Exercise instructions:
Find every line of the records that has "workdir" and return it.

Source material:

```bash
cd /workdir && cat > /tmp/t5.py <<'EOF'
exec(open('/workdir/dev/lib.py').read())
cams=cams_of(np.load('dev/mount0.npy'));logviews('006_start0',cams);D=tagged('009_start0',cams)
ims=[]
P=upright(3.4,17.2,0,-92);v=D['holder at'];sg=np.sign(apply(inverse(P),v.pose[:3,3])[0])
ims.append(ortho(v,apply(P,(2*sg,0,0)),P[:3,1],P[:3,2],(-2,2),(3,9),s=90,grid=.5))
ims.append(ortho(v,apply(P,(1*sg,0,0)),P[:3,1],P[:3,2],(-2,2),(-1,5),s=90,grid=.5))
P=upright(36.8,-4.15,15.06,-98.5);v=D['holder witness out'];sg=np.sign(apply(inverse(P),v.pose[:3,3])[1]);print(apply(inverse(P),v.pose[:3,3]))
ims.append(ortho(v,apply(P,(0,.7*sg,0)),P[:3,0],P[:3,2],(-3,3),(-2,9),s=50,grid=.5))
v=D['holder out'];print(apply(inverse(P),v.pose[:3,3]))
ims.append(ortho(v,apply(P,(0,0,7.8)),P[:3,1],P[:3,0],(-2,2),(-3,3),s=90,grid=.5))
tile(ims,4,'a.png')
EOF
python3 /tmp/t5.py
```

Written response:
cd /workdir && cat > /tmp/t5.py <<'EOF'
exec(open('/workdir/dev/lib.py').read())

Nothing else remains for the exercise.